There is this beautiful song out on the country radio charts. In fact, it is now ranked at No. 2 for this week, and it is called, “The Boys of Fall,” and its artist is Kenny Chesney.

It talks of high school football and wearing the jerseys, digging in the cleats, and roughing up the shoulder pads. It is an emotional song that still manages to stay away from the label of “cheesy.”

Down where I live in Texas, it fits the culture like a glove because Texas is all about football.

The Dallas Cowboys have five Super Bowl wins, the University of Texas has the “Hook ’em Horns” sign with the index and pinkie finger, and because football is more popular than baseball, it just makes sense that the world of baseball would be overlooked.

Well, there is a subculture of baseball here, and it is usually found in my sect. The tall, lanky boys that wear caps on the weekends, and wear sunglasses so the girls don’t know we are looking at them.

We are the laid-back, cool under pressure/live for the moment which is baseball.

I love baseball. I have more memories of baseball than any other sport. I get those skin-tight white pants and my white socks, then I’d put on my cleats, and my jersey and my cap.

I still have my old brown glove sitting on the desk right next to me. I still have my ball with Tony the Tiger’s face on it.

I remember going to practice, and just throwing a ball around. It was athletic yet relaxing because it was so simple for us. We didn’t think about getting under the hoop for a inside pass to dunk it or making the trap block here.

It was simple. Catch/field the ball, throw it to first, hit the ball, run to first.

Best of all, it was a game where you took time to be friends. In football games, you’re studying the team across, and heaven forbid you talk about your favorite action figure.

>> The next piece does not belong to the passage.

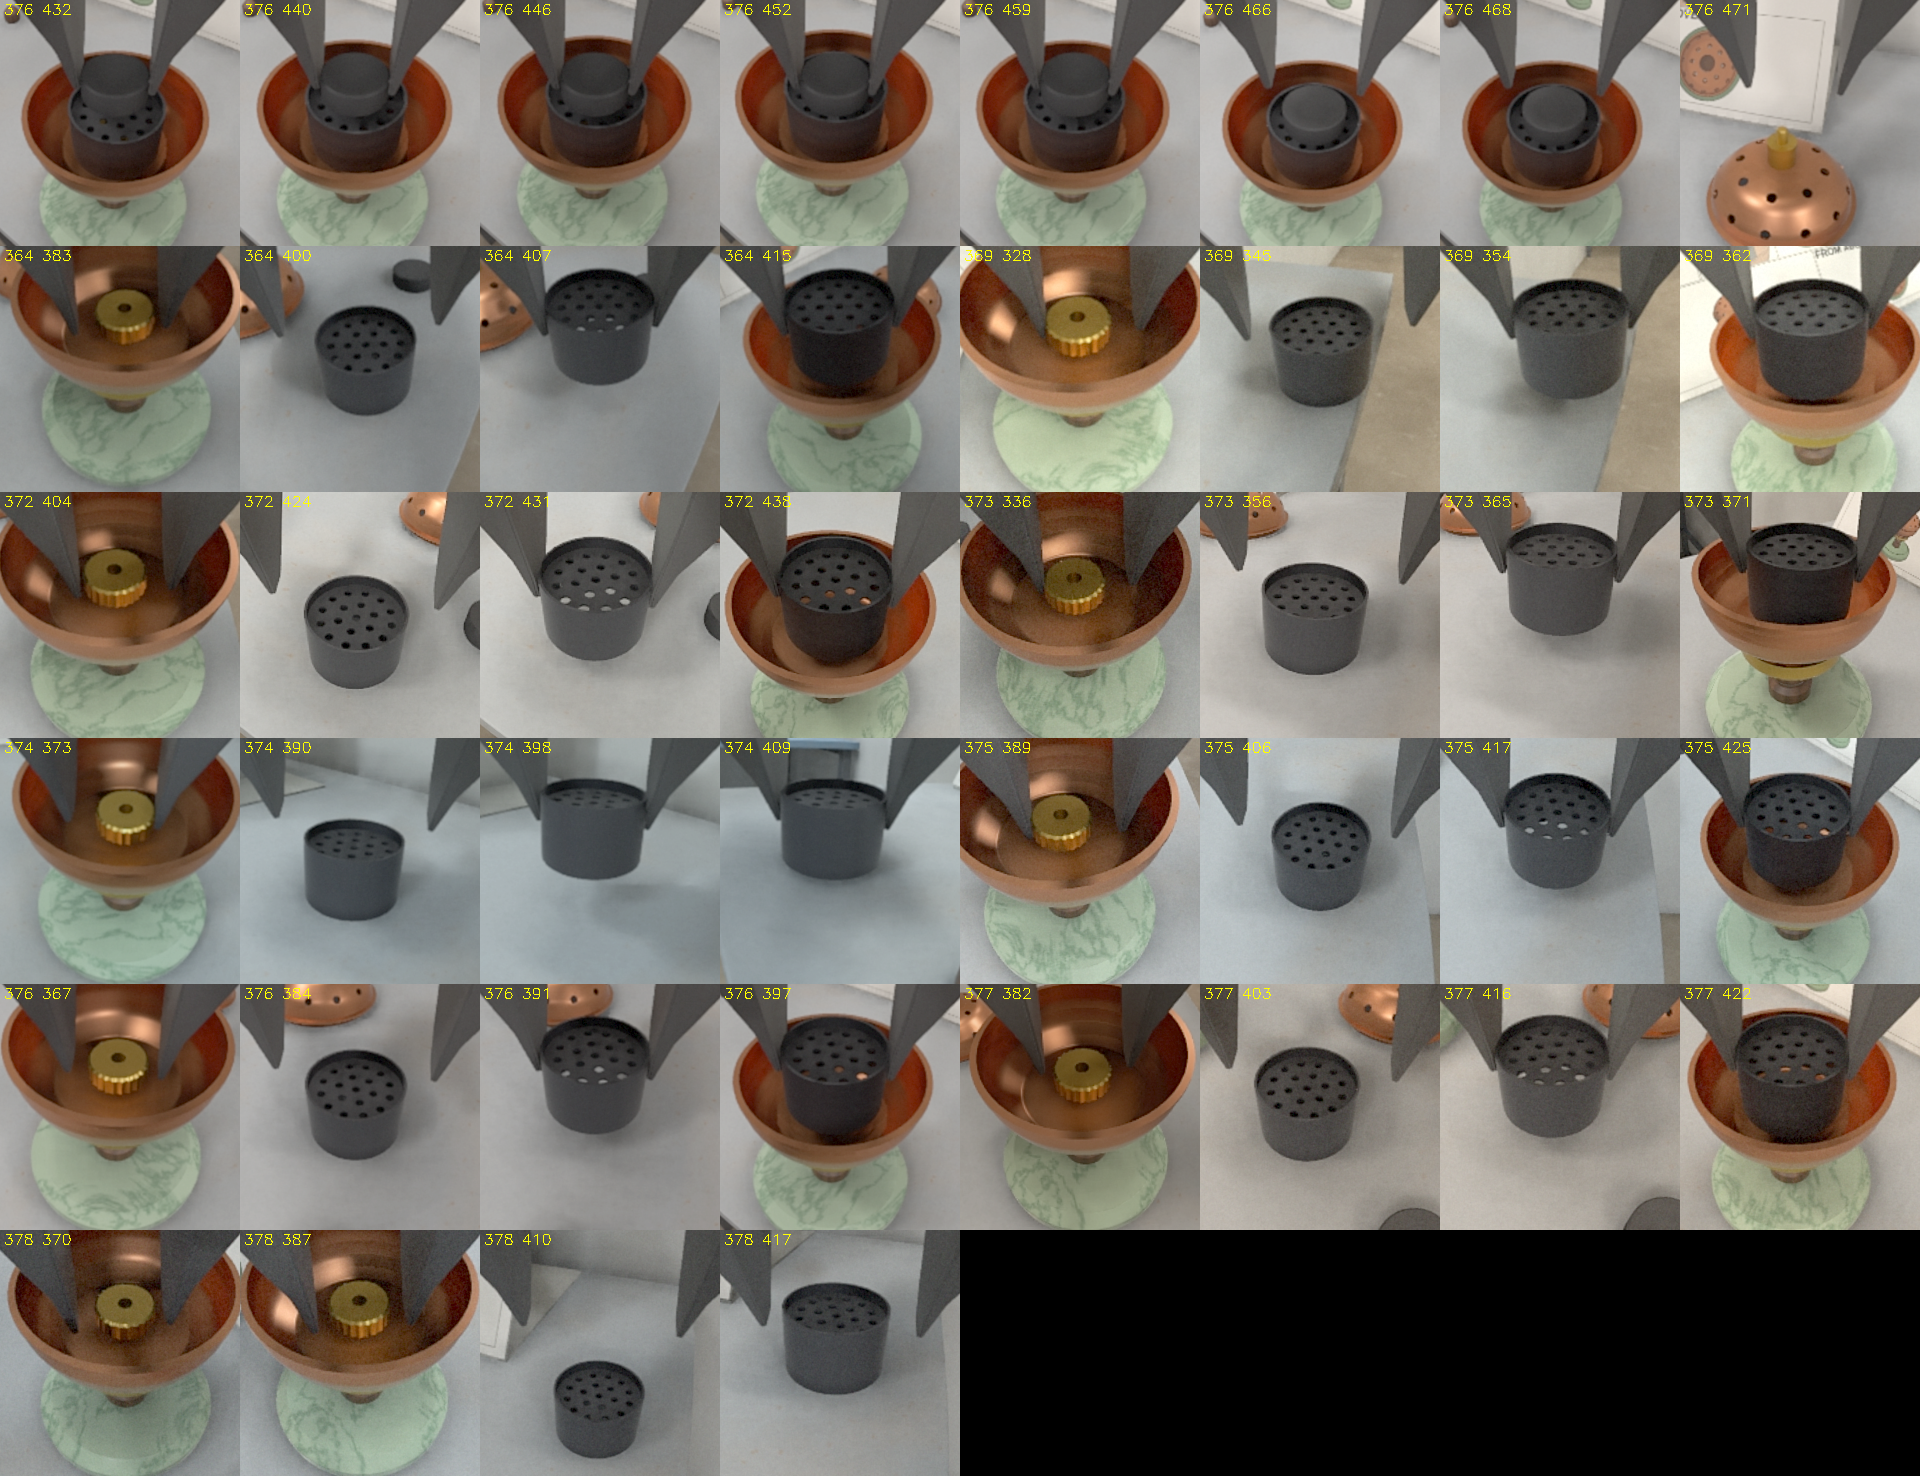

When I was a kid, I sat in that dugout next to my friend Jeff, and between my other friend Scott, and we just talked.

We drank Gatorade from paper cups, we chewed sunflower seeds, and we talked about what video games we wanted for our game systems.

When we won, we may argue cheese vs. pepperoni on our pizzas. When we lost, we got some sugary sweet snack in a package that our parents brought (each parent had a set week for snacks), and then we planned to fool around in our backyards on Sunday.

We grew apart as we hit middle school, but the constant for us was baseball.

I may have thought about law school and swimming. Scott wanted to do medical school and tennis, and Jeff and Zach went into tennis with him. Taylor was obsessed with golf, but we all remembered those days.

I will never forget winning the championship with my friends. I was playing third base, and there was a pop-up and it looked like it was going to fly beyond my grasp for a hit. I still said to myself to go after it anyway, what could it hurt?

I was always like that, and so were my teammates. We never gave up on a game or on each other, which was wonderful because I was jealous of my pals.

I couldn’t even throw a ball straight half the time while Jeff was a switch-hitter. Zach was just awesome at second base, Scott just did his thing always, but me? I knew I was the underdog, the last guy picked, but it didn’t affect our friendship.

Yet, it was the defining moment of my life at the time when that ball just curved and plopped downward into my glove with me staring at it.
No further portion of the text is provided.